In this experiment, the construction and training process of the feedforward neural network was realized through numpy, and the derivation of mathematical theory was realized through code, which deepened the understanding of the neural network. The ability to learn models before and after, combined with theoretical knowledge, has a lot to gain. According to the comparative analysis of the experimental results, the following experiences are obtained:
(1) As the number of network layers deepens and the number of neurons increases, the fitting ability of the model will become stronger.
(2) The convergence speed of the Sigmoid activation function is not as good as that of the Relu function. The reason should be that the two ends of the Sigmoid function are saturated, and the problem of gradient disappearance is prone to occur. The effect in this experiment is average.
(3) The mini-batch gradient descent algorithm converges much faster than the batch gradient descent algorithm, and the accuracy of the model is higher.

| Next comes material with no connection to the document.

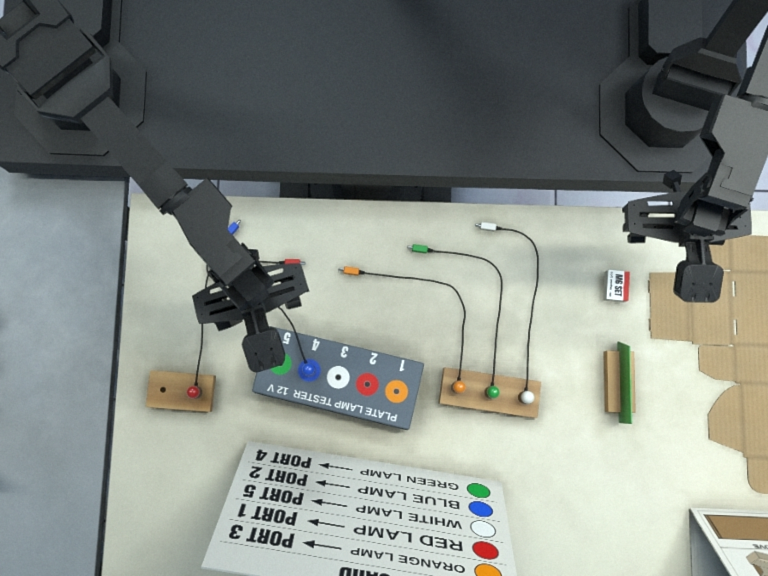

(4) The comprehensive model adopts activation function, 3-layer neural network (2 hidden layers), and small batch gradient descent algorithm. The convergence speed of the model is fast, and it has basically converged when eopch is 20, and the accuracy rate is the highest. In the training set and 0.95358 and 0.9494 on the test set, respectively.

In the course of the experiment, we also encountered problems. When the neural network is deepened or the number of neurons is increased, the Softmax function of the output layer will overflow during calculation, but when inputting, the pixel value has been standardized. By consulting the data and and After discussion, the students found that it may be because the value of the weight initialization is large. With the increase of the number of neural network layers, the forward propagation continues to accumulate, resulting in a large final output value. After the exponential operation, the value is too large to cause overflow. The solution There are: reduce the initialization weight value and increase the learning rate appropriately, and make changes from the Softmax function calculation.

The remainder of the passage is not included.